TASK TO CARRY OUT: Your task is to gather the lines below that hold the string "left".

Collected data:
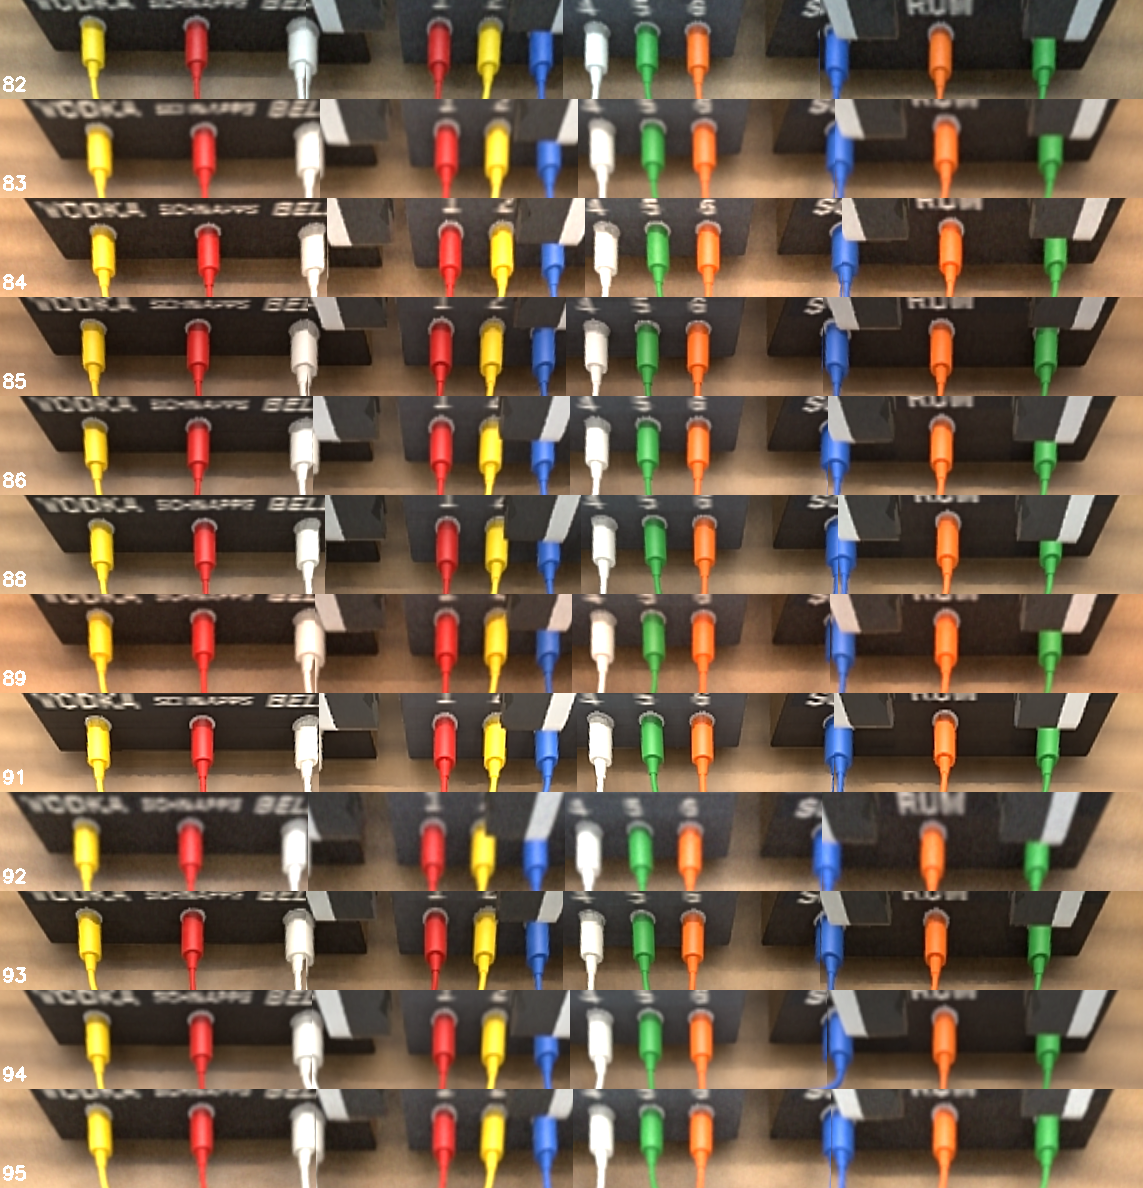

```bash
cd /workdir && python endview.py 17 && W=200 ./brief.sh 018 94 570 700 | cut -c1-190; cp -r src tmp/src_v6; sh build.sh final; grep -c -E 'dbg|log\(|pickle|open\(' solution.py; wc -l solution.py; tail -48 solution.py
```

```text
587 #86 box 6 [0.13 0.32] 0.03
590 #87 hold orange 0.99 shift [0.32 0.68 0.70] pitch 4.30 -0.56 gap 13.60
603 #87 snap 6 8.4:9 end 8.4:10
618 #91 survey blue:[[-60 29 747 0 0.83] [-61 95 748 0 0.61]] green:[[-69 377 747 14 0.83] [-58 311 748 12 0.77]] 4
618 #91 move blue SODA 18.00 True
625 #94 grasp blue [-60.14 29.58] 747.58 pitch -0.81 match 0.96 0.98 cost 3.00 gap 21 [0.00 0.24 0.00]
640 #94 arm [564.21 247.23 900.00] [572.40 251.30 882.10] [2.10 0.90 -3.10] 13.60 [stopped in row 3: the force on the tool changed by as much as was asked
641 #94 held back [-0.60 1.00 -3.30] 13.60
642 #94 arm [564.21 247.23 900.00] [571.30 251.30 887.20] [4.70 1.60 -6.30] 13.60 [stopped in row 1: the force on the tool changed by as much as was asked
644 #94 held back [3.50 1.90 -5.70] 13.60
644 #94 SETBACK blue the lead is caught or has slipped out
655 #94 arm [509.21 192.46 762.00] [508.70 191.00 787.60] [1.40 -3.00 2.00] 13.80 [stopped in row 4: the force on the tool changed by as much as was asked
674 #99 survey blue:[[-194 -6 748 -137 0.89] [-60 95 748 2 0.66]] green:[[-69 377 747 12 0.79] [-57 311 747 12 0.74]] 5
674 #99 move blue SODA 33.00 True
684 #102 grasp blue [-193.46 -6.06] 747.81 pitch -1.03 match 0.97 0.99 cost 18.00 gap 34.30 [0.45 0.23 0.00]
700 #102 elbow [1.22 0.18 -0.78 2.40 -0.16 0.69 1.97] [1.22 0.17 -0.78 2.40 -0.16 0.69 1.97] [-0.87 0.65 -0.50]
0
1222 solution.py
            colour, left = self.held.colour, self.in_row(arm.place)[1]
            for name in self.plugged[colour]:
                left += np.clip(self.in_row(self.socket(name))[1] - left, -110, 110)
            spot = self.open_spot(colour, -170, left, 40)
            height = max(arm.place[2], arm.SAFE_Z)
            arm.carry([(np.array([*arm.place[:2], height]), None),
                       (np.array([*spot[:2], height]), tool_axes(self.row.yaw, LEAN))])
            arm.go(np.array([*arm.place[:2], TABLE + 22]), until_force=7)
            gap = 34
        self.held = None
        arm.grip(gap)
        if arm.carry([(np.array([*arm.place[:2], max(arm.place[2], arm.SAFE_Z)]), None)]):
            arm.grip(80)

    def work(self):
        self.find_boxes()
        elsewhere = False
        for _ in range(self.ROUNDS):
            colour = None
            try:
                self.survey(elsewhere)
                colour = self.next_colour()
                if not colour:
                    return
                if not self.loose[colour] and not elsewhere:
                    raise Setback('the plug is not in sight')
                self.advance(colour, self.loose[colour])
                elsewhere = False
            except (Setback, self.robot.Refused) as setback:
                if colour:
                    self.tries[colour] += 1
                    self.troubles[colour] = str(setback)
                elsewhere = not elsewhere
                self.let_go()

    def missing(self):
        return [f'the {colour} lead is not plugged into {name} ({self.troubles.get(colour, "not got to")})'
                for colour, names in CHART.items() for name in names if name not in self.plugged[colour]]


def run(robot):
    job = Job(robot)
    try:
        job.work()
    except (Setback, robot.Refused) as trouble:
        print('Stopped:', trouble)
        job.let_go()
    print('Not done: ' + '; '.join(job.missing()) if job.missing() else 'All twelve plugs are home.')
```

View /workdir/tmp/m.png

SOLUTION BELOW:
            colour, left = self.held.colour, self.in_row(arm.place)[1]
                left += np.clip(self.in_row(self.socket(name))[1] - left, -110, 110)
            spot = self.open_spot(colour, -170, left, 40)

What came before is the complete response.